LA BAILARINA DE PORCELANA.

 


Su tío llegó de París y le trajo de regalo una bailarina de porcelana fina, para su colección de muñecas.
Lily, la colocó en una repisa de cristal que mandó a instalar especialmente para ella, frente a todas las las otras muñequitas y a todos los otros muñequitos.
Ellos la observaron un poco mortíficados, pues en verdad la bailarina de París, sola, grácil, con sus brazos hacia arriba, su traje de tul blanco hueso, vaporoso, y la mirada desdeñosa, resultaba muy perturbadora.
Ninguno intentó hablarle; pero Tuly, el muñeco sorpresa, salió disparado de su cajita, de repente, como todos los muñecos sorpresas, y mantuvo el resorte de su cabecita quieto por un momento, contemplando a la bella de porcelana, porque desde el día en que la colocaron en su repisa de cristal, no había hecho otra cosa que pensar en ella...
Estaba totalmente enamorado!
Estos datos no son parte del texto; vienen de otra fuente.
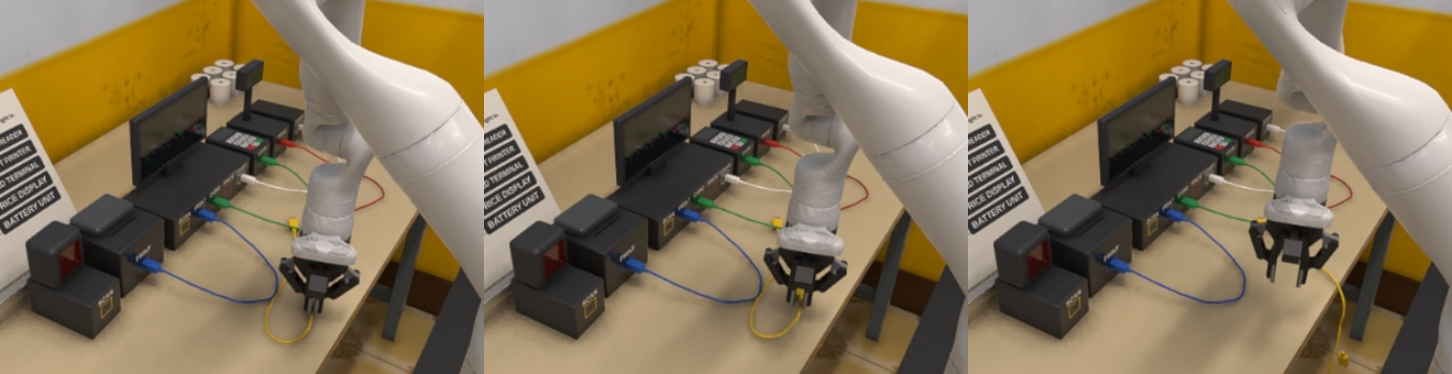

La bailarina le lanzó una mirada entre burlona y coqueta: ¡no en balde había llegado de París! Los resortes de Tuly dieron varios brincos de satisfacción, pero en eso llegó el día y todos quedaron inanimados, pues los juguetes de noche cobran vida y de día simulan que están en estado de coma;

Como Lily sabía todas esas artimañas, gozaba mortificándolos, cambiandolos de sitio o regándolos por toda la casa, cosa que a ningún juguete le agrada, pero al acercarse la noche, los recojía y los colocaba con mucho cuidado en sus sitios.
En eso estaba, cuando recordó que hacía días había olvidado la cajita de música en su habitación y corrió a buscarla...Los muñequitos aprovecharon para reencontrarse y contarse sus cosas.
La bailarina de porcelana, aprovechó para guiñarle un ojo a Tuly, para luego estallar en risas;
Él no sabía si enojarse o sentirse feliz, y como todo buen muñeco sorpresa, optó por sentirse felíz, y armándose de valor le envió un beso.
La bailarina quiso hacerle una cómica reverencia, pero como era de porcela fina, que es muy dura, hizo el ridículo, porque no pudo ejecutarla, pero eso no venció el desdén de su mirada... Tuly se sintió muy triste, entonces el cerdito de "papier maché" lo consoló rozándolo con su hociquito tibio y el osito de peluche le empujó suavemente con su naricita y el soldadito de plomo le regaló un saludo tocando sus botas una con la otra y el trencito de madera silbó dos veces... mas la bailarina de porcelana hizo un mohín con su boquita rosada, aunque sin poder moverse... porque le faltaba amor! Cuando Lily llegó con la cajita de música, todos se quedaron inmóviles, pero ella, que sabía todo lo que sus muñequitos hacían, se sonrió y encojiéndose de hombros, colocó la cajita en su lugar no sin antes darle cuerda.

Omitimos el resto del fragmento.